Bilgiye Yaklaşımlar 2: Nathaniel B. Jones ile Röportaj

Bu, Dr. Brian Jones ile iki bölümden oluşan bir röportajın ikinci makalesidir. Dr. Jones egzersiz bilimi alanında doktora sahibidir ve hem lisans hem de lisansüstü dersler verdiği Louisville Üniversitesi'nde tam zamanlı bir profesördür. Derslerine eleştirel düşünceye vurgu yaparak bilimsel bir bakış açısıyla yaklaşır.

Özetle, bilim nedir? Bilim gerçekten bir şey kanıtlıyor mu?

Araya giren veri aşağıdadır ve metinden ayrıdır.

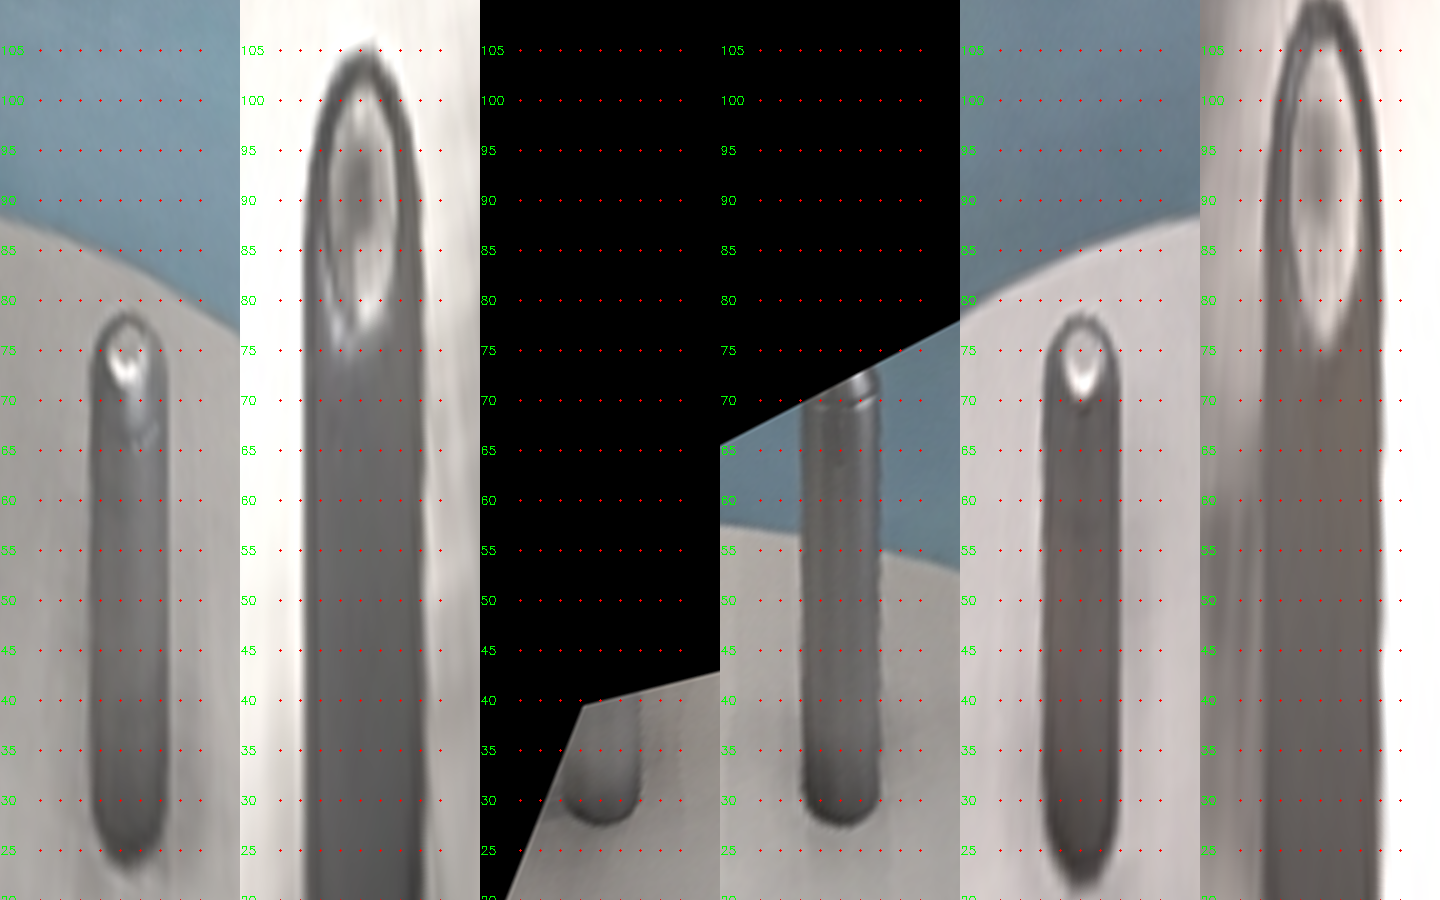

Bilim bir süreçtir. Bir hipotez formüle etmeye, bu hipotezi veri toplama ve analiz yoluyla dikkatlice test etmeye ve hipotezi gözden geçirmeye dayalı bilgileri değerlendirmek için bir sistemdir. Hipotez, araştırmacının onu tahrif etme girişimine dayanırsa, o zaman araştırma tarafından geçici olarak desteklenir. Bilimdeki hiçbir şeyin gerçek anlamda "kanıtlanmış" değildir. Bilimsel gerçek, şu anda en çok destekleyici kanıta sahip olan ve gerçek dünyada ne olacağını en doğru şekilde tahmin etmemizi sağlayan hipotezi ve / veya teoriyi temsil eder.

Deneysel araştırmaya göre yarı deneysel araştırma tasarımları hangi koşullar altında tercih edilir?

Bir yarı deney, kontrol grubu olmayan bir deneydir. Tamamen metodolojik bir bakış açısından, kontrol grupları kesinlikle gereklidir ve bu nedenle yarı deney, daha düşük bir araştırma yöntemidir. Araştırmacılar müdahale grubunu veya koşulu bir kontrolle karşılaştıramazlarsa, nedenselliği deneysel tedaviye atfetmek zordur. Ancak bu tür bir tasarım arzu edilir ve etik nedenlerle gereklidir. Yeni tedaviler veya ilaçlar hiçbir zaman tedavisizlikle karşılaştırılamaz, ancak her zaman normal bakım standardıyla karşılaştırılmalıdır. 1932'de Tuskekee frengi çalışmasında yapıldığı gibi kasıtlı olarak sadece araştırma amacıyla tedaviyi durdurma, etik ve insanlık dışıdır.

Anekdotlar neden çok zayıf kanıt türleri olarak kabul ediliyor (eğer kanıt varsa)? Pek çok insan anekdotların (bazıları "gerçek dünya kanıtı" olarak adlandırılır) laboratuvarda bulunandan üstün olduğunu düşünüyor gibi görünüyor.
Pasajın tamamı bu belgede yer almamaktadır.